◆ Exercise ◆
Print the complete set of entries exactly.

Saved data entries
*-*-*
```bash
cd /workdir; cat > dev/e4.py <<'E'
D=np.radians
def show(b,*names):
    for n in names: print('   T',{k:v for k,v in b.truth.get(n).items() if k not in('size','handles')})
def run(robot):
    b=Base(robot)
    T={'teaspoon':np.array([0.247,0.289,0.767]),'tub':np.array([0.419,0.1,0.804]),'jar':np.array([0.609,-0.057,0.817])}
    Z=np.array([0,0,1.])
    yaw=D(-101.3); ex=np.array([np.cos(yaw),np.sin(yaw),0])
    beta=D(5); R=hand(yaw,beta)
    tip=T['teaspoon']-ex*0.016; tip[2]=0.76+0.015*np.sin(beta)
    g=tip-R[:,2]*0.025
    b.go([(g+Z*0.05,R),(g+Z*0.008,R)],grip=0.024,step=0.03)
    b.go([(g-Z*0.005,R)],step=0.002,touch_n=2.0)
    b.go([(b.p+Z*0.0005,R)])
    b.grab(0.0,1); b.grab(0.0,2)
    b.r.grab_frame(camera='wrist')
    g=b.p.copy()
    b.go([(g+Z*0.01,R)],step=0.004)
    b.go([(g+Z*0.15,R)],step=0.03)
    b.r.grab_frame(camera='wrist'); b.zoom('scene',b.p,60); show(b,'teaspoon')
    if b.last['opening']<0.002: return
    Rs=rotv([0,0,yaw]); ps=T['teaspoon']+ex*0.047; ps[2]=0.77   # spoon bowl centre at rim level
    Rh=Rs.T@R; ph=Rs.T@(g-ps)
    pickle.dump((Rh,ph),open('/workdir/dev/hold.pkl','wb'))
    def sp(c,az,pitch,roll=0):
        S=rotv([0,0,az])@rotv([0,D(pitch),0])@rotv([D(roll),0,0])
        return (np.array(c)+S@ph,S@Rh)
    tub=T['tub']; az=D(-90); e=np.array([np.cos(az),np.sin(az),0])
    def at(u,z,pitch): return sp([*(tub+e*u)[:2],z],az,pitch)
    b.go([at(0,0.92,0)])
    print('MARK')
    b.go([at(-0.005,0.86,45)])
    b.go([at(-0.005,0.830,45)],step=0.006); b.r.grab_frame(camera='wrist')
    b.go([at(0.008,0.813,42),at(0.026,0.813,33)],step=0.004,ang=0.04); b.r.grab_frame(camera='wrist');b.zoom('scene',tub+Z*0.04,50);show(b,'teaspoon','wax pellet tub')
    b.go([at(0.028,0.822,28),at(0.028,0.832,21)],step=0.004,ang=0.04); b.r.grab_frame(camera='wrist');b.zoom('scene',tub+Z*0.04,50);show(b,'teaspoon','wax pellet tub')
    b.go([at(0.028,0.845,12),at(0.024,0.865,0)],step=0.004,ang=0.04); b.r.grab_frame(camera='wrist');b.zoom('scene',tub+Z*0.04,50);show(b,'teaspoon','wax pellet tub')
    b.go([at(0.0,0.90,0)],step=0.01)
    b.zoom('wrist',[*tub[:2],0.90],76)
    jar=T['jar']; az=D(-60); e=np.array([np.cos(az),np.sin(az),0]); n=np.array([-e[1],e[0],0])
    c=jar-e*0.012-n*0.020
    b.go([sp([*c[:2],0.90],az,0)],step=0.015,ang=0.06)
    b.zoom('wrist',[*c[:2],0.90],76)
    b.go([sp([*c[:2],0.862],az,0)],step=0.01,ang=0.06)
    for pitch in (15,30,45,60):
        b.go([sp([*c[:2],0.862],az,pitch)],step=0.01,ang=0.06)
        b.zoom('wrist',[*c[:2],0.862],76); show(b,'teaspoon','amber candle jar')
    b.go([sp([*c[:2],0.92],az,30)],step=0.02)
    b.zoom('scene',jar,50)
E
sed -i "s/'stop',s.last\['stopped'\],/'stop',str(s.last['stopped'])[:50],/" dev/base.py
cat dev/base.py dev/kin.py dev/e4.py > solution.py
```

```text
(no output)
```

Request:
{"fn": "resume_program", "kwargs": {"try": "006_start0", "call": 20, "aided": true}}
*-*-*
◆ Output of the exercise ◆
```bash
cd /workdir; cat > dev/e4.py <<'E'
D=np.radians
def show(b,*names):
    for n in names: print('   T',{k:v for k,v in b.truth.get(n).items() if k not in('size','handles')})
def run(robot):
    b=Base(robot)
    T={'teaspoon':np.array([0.247,0.289,0.767]),'tub':np.array([0.419,0.1,0.804]),'jar':np.array([0.609,-0.057,0.817])}
    Z=np.array([0,0,1.])
    yaw=D(-101.3); ex=np.array([np.cos(yaw),np.sin(yaw),0])
    beta=D(5); R=hand(yaw,beta)
    tip=T['teaspoon']-ex*0.016; tip[2]=0.76+0.015*np.sin(beta)
    g=tip-R[:,2]*0.025
    b.go([(g+Z*0.05,R),(g+Z*0.008,R)],grip=0.024,step=0.03)
    b.go([(g-Z*0.005,R)],step=0.002,touch_n=2.0)
    b.go([(b.p+Z*0.0005,R)])
    b.grab(0.0,1); b.grab(0.0,2)
    b.r.grab_frame(camera='wrist')
    g=b.p.copy()
    b.go([(g+Z*0.01,R)],step=0.004)
    b.go([(g+Z*0.15,R)],step=0.03)
    b.r.grab_frame(camera='wrist'); b.zoom('scene',b.p,60); show(b,'teaspoon')
    if b.last['opening']<0.002: return
    Rs=rotv([0,0,yaw]); ps=T['teaspoon']+ex*0.047; ps[2]=0.77   # spoon bowl centre at rim level
    Rh=Rs.T@R; ph=Rs.T@(g-ps)
    pickle.dump((Rh,ph),open('/workdir/dev/hold.pkl','wb'))
    def sp(c,az,pitch,roll=0):
        S=rotv([0,0,az])@rotv([0,D(pitch),0])@rotv([D(roll),0,0])
        return (np.array(c)+S@ph,S@Rh)
    tub=T['tub']; az=D(-90); e=np.array([np.cos(az),np.sin(az),0])
    def at(u,z,pitch): return sp([*(tub+e*u)[:2],z],az,pitch)
    b.go([at(0,0.92,0)])
    print('MARK')
    b.go([at(-0.005,0.86,45)])
    b.go([at(-0.005,0.830,45)],step=0.006); b.r.grab_frame(camera='wrist')
    b.go([at(0.008,0.813,42),at(0.026,0.813,33)],step=0.004,ang=0.04); b.r.grab_frame(camera='wrist');b.zoom('scene',tub+Z*0.04,50);show(b,'teaspoon','wax pellet tub')
    b.go([at(0.028,0.822,28),at(0.028,0.832,21)],step=0.004,ang=0.04); b.r.grab_frame(camera='wrist');b.zoom('scene',tub+Z*0.04,50);show(b,'teaspoon','wax pellet tub')
    b.go([at(0.028,0.845,12),at(0.024,0.865,0)],step=0.004,ang=0.04); b.r.grab_frame(camera='wrist');b.zoom('scene',tub+Z*0.04,50);show(b,'teaspoon','wax pellet tub')
    b.go([at(0.0,0.90,0)],step=0.01)
    b.zoom('wrist',[*tub[:2],0.90],76)
    jar=T['jar']; az=D(-60); e=np.array([np.cos(az),np.sin(az),0]); n=np.array([-e[1],e[0],0])
    c=jar-e*0.012-n*0.020
    b.go([sp([*c[:2],0.90],az,0)],step=0.015,ang=0.06)
    b.zoom('wrist',[*c[:2],0.90],76)
    b.go([sp([*c[:2],0.862],az,0)],step=0.01,ang=0.06)
    for pitch in (15,30,45,60):
        b.go([sp([*c[:2],0.862],az,pitch)],step=0.01,ang=0.06)
        b.zoom('wrist',[*c[:2],0.862],76); show(b,'teaspoon','amber candle jar')
    b.go([sp([*c[:2],0.92],az,30)],step=0.02)
    b.zoom('scene',jar,50)
E
sed -i "s/'stop',s.last\['stopped'\],/'stop',str(s.last['stopped'])[:50],/" dev/base.py
cat dev/base.py dev/kin.py dev/e4.py > solution.py
```

```text
(no output)
```

Request:
{"fn": "resume_program", "kwargs": {"try": "006_start0", "call": 20, "aided": true}}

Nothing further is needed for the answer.